Four ternary complexes of Tb(III) were synthesized by introducing the first ligand (L₁) (N-phenylanthranilic acid (N-HPA), α-furoic acid (FURA)) and the second ligand (L₂) (1,10-phenanthroline (Phen), 2,2′-dipyridyl (Bipy)), respectively. These complexes were characterized by elemental analysis, infrared spectra, XRD, UV spectra and fluorescence spectra. The effect of L₁ and L₂ on the fluorescence properties of terbium complexes was discussed. It showed that all the complexes exhibited ligand-sensitized green emission.

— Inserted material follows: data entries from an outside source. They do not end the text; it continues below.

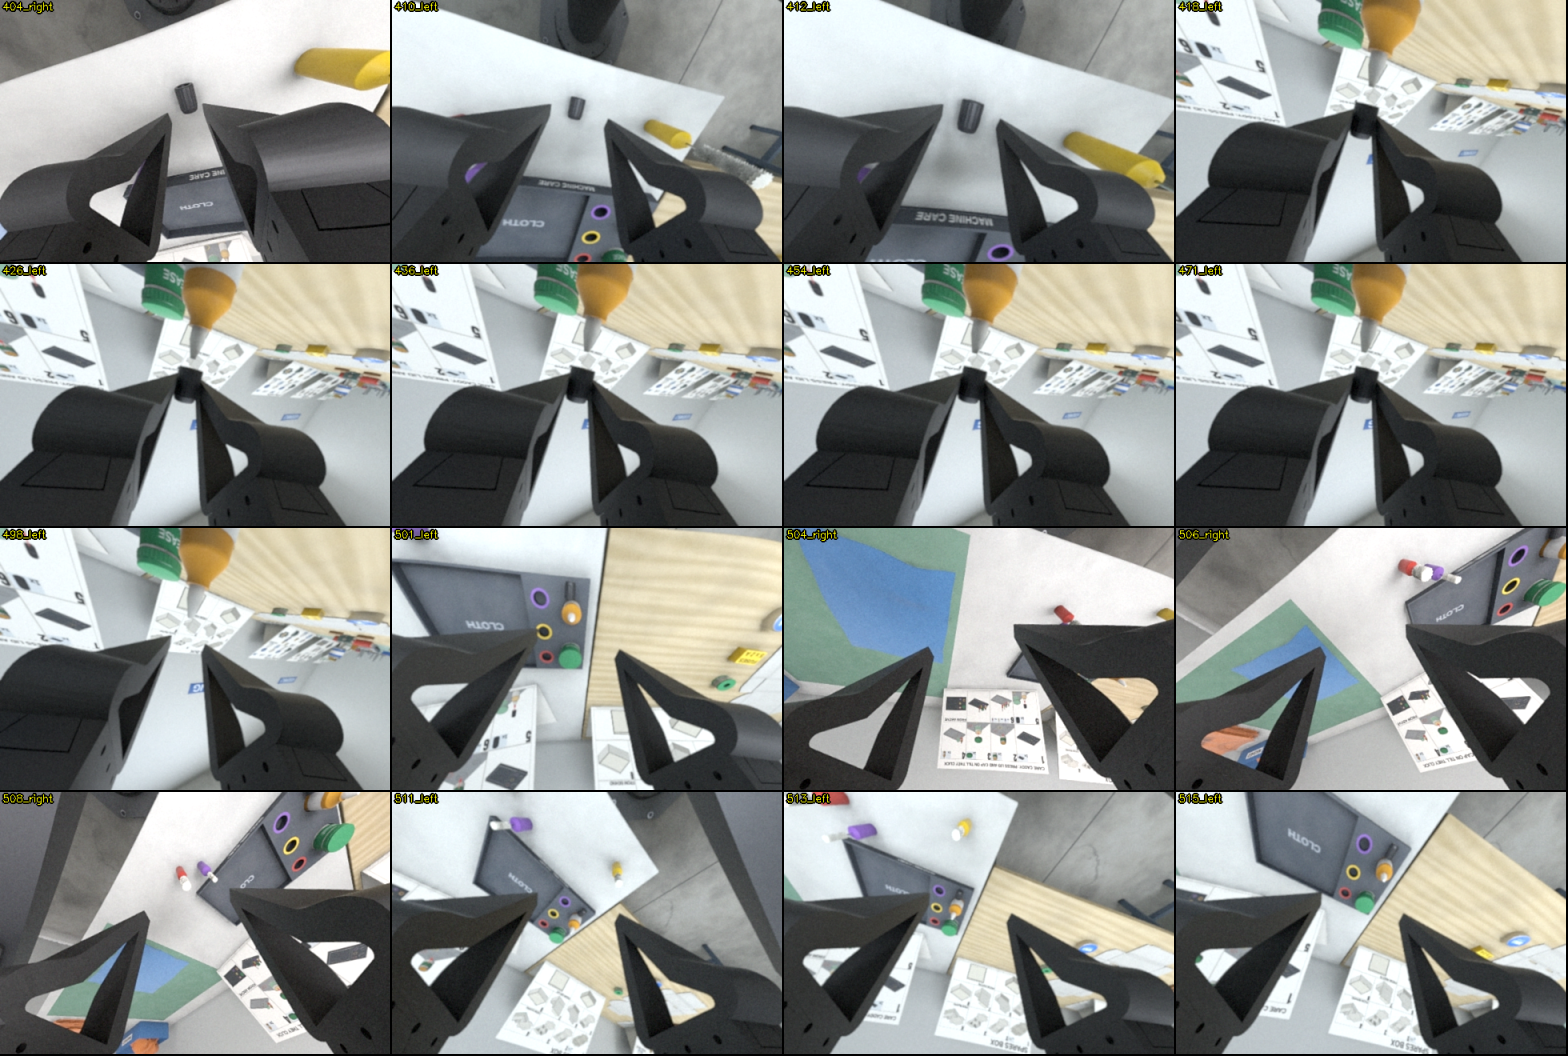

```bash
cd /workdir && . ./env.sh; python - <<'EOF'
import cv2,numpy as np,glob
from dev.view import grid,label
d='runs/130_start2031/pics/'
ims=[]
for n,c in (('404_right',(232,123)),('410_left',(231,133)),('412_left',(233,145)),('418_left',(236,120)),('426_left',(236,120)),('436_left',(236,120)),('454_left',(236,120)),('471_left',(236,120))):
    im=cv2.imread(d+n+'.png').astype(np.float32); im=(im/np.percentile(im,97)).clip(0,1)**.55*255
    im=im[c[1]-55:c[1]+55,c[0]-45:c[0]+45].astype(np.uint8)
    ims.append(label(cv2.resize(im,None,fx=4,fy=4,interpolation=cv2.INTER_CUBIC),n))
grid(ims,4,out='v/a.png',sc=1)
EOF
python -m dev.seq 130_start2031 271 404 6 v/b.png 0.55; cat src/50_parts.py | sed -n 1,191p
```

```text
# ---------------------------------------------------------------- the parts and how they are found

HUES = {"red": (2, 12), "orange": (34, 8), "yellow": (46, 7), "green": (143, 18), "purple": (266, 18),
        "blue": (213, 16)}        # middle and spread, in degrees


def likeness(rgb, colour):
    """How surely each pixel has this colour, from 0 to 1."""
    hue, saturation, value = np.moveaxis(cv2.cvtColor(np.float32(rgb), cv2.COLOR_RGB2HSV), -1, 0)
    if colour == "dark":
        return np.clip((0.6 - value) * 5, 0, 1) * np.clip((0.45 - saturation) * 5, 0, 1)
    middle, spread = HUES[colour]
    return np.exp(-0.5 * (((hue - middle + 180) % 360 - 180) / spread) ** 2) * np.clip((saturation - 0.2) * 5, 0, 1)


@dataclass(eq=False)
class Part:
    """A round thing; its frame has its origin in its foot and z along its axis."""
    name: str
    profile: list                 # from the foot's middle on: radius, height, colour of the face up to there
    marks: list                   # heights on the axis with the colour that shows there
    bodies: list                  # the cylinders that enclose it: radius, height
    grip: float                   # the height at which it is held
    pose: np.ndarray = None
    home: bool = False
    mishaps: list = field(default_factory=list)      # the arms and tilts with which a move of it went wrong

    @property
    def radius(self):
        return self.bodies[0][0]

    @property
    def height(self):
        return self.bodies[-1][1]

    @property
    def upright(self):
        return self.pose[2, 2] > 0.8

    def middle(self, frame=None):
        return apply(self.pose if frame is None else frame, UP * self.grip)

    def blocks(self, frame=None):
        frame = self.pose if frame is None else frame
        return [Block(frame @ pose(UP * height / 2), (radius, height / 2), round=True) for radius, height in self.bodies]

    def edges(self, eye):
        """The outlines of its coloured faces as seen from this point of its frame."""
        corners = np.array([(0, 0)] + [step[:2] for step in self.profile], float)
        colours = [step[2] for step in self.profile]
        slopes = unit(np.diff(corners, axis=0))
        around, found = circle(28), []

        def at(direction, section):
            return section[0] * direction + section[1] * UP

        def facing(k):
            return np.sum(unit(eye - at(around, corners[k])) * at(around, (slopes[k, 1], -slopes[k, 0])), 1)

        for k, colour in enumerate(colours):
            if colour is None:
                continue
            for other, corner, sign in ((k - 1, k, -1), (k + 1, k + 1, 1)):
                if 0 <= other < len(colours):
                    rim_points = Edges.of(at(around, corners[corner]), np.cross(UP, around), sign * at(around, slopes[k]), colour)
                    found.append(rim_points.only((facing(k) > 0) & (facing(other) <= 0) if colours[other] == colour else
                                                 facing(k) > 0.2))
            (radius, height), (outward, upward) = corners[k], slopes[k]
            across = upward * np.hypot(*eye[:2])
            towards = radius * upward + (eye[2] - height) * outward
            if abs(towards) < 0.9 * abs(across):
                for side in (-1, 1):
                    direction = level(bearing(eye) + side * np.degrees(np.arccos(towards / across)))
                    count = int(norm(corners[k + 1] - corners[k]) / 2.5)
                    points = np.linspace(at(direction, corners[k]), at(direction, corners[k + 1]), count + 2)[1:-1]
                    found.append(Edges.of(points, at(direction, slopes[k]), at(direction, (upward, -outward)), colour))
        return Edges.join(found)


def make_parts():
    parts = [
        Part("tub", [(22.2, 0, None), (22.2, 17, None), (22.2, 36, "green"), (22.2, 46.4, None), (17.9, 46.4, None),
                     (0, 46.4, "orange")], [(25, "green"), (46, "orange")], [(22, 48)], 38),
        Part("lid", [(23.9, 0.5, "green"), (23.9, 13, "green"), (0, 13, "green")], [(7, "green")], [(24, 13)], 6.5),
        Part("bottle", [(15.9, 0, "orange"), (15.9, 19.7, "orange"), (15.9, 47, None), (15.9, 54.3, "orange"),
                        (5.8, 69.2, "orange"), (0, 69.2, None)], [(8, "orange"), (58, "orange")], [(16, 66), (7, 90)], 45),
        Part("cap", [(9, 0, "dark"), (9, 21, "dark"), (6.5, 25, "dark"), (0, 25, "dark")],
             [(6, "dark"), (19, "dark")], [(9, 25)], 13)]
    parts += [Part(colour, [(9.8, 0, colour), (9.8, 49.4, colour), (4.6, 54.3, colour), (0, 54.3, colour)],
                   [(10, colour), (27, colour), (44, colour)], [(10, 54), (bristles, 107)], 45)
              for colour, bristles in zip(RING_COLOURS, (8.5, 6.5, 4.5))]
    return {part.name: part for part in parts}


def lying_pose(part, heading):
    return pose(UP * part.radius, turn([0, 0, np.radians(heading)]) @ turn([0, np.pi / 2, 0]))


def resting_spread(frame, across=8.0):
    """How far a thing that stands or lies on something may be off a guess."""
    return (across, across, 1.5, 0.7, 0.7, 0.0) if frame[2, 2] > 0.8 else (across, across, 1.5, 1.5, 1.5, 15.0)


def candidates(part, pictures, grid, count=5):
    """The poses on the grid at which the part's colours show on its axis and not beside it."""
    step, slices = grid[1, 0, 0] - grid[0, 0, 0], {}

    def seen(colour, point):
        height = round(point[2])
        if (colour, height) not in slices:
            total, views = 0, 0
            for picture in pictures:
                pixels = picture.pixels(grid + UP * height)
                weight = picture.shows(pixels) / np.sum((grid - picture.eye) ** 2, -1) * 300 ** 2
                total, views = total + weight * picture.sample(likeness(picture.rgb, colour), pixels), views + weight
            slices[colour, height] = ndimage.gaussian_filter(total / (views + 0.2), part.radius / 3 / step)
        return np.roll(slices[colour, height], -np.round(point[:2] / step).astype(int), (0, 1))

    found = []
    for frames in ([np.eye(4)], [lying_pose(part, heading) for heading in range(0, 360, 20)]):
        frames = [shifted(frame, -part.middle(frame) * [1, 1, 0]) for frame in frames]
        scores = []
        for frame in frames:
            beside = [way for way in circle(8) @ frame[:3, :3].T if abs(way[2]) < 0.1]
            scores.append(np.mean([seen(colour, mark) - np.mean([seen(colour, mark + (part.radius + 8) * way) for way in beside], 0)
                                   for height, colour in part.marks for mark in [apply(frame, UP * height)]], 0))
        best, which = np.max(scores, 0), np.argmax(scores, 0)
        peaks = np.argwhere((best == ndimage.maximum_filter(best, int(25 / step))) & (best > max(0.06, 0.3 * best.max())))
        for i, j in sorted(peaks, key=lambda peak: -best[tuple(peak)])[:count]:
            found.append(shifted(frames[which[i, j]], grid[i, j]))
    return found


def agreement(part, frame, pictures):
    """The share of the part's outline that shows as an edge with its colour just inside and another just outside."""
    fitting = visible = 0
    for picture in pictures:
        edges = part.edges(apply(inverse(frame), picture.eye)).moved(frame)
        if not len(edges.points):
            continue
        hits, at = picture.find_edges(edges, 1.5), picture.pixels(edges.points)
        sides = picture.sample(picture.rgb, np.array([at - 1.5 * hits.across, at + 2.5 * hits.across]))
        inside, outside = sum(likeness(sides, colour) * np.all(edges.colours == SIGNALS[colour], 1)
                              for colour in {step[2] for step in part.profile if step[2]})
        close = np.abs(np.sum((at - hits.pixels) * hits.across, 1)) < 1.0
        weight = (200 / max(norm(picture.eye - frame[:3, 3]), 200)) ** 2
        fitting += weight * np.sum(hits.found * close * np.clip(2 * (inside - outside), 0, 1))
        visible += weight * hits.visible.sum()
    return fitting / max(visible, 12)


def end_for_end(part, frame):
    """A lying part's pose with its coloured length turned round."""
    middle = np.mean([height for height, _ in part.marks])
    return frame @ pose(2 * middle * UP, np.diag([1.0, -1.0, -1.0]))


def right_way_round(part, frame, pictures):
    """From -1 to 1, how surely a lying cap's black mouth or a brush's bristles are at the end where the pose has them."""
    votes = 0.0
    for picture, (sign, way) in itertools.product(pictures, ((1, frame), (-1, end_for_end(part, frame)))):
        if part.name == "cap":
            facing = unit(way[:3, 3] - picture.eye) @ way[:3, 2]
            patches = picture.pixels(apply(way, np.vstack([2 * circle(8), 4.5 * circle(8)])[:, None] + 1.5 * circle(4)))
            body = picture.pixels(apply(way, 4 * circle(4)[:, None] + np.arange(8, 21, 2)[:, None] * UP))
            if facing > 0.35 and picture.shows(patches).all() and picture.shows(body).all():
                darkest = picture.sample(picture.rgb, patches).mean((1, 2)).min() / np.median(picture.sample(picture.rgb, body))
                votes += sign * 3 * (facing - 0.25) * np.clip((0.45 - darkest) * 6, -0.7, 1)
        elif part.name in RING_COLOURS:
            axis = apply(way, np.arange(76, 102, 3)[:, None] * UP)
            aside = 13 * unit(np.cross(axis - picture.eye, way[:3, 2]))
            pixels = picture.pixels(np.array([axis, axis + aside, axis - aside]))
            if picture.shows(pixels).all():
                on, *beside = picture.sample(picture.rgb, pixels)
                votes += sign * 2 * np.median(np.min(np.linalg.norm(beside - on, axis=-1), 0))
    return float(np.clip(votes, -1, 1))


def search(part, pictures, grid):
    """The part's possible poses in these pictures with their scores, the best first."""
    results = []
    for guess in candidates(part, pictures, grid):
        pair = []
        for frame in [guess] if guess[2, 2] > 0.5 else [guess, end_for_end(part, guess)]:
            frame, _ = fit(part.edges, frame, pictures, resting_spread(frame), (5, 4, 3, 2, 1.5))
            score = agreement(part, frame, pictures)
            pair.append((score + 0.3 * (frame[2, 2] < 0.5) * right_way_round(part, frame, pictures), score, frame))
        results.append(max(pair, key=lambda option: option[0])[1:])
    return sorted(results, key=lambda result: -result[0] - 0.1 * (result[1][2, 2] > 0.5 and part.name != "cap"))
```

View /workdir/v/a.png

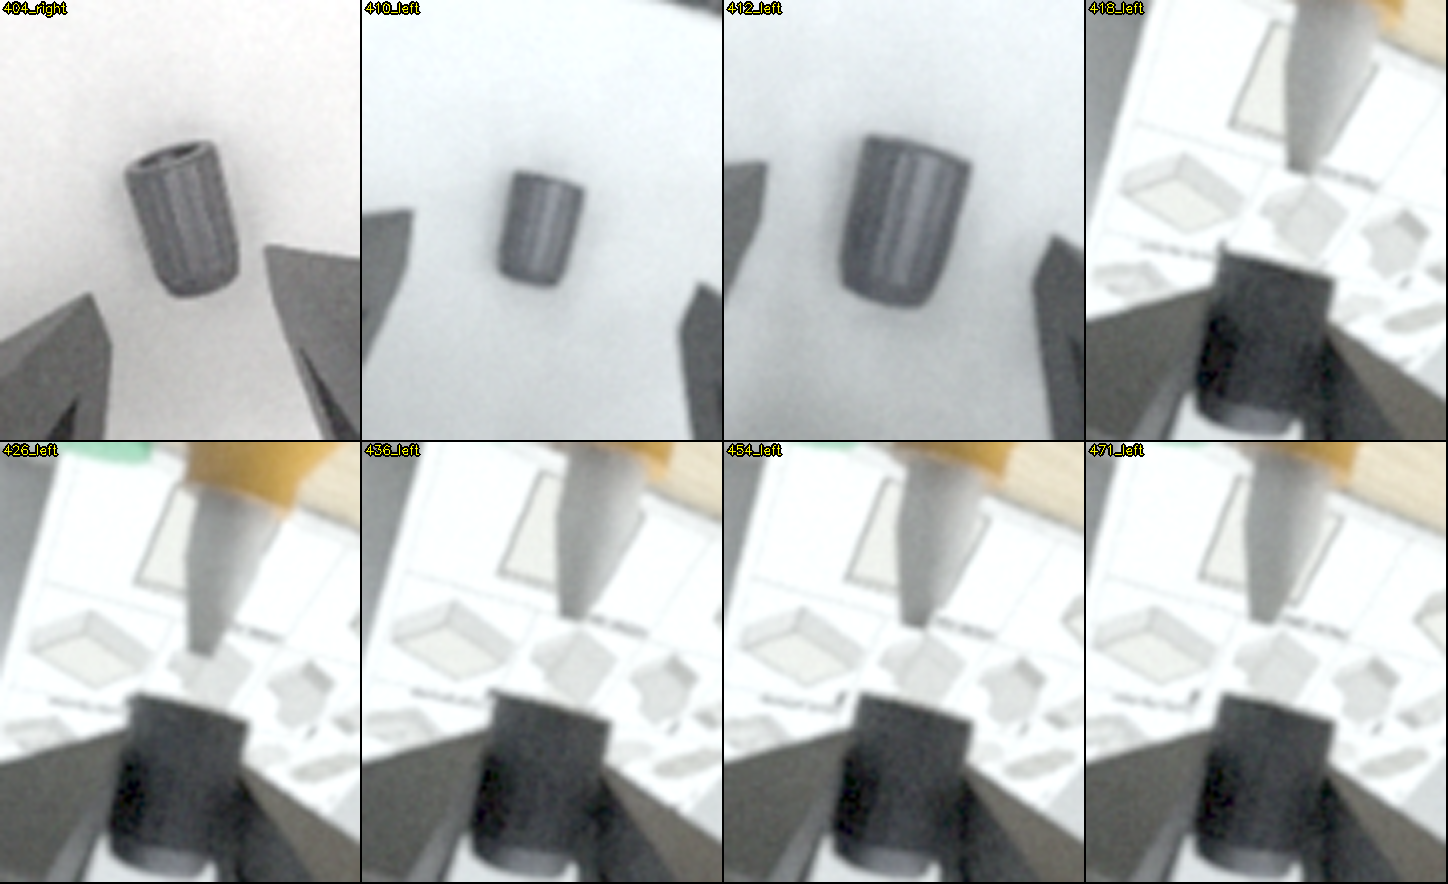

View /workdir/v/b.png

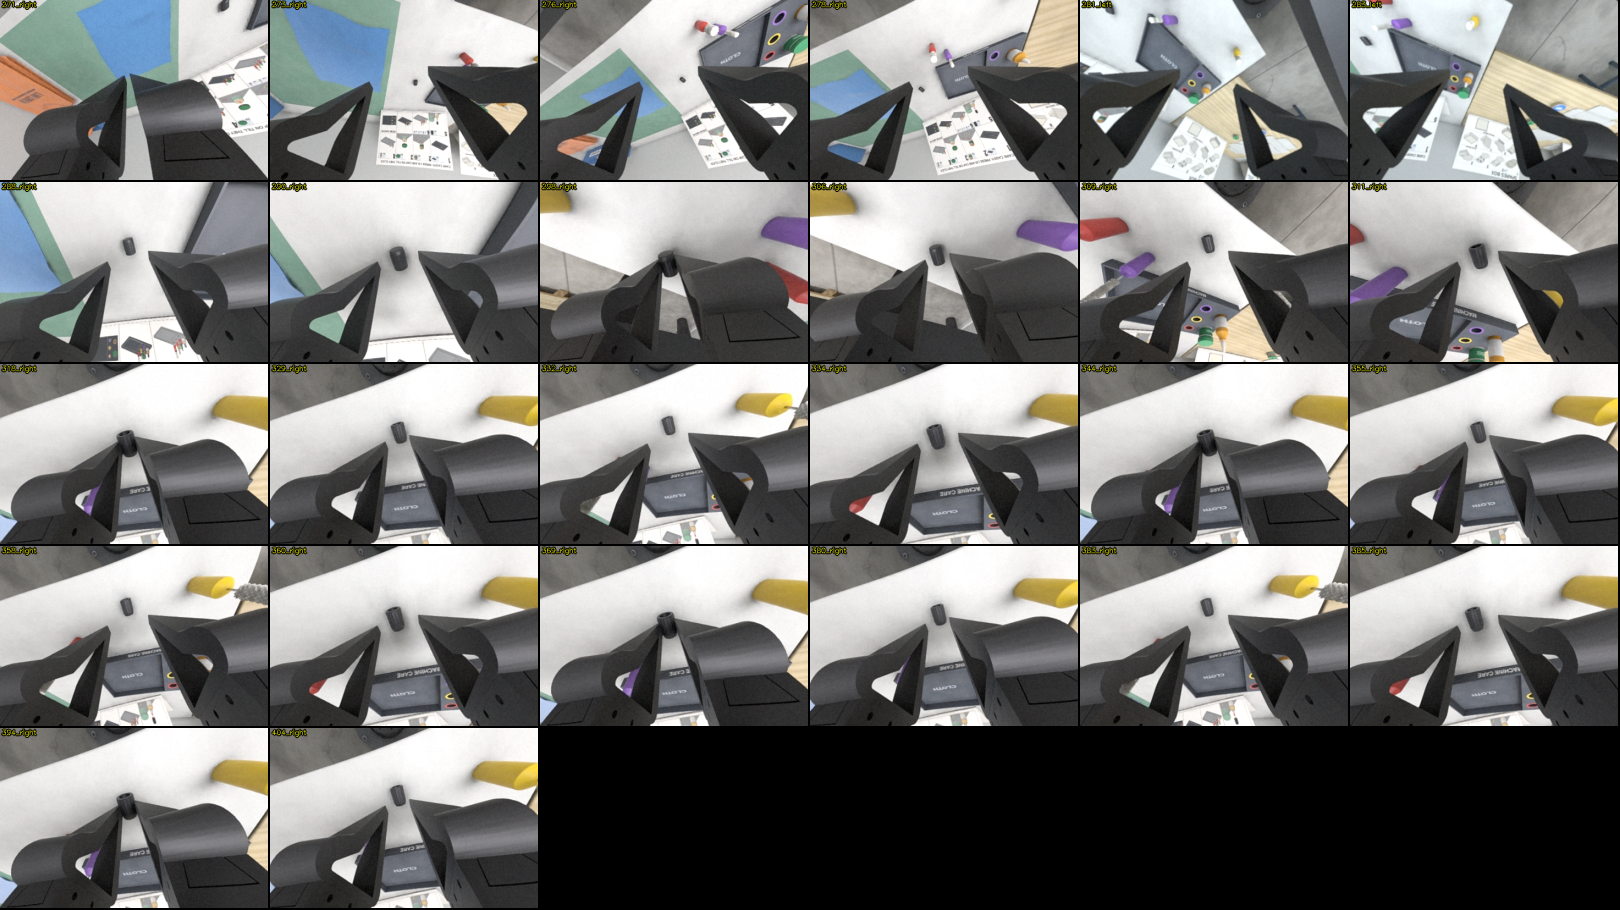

The fluorescent intensity increased in the sequence of Tb(FURA)₃Bipy < Tb(N-PA)₃Phen < Tb(FURA)₃Phen < Tb(N-PA)₃Bipy. It indicated that L₁ affected fluorescence properties of the complexes differently when the corresponding L₂ altered. Meanwhile, the influence of L₂ on the luminescence properties of the complexes also depends on L₁. The results showed that L₁ and L₂ affected each other and worked together as a whole. The matching of L₁, L₂ and Tb³⁺ ion is very important to the luminescence properties of Tb(III) ternary complexes.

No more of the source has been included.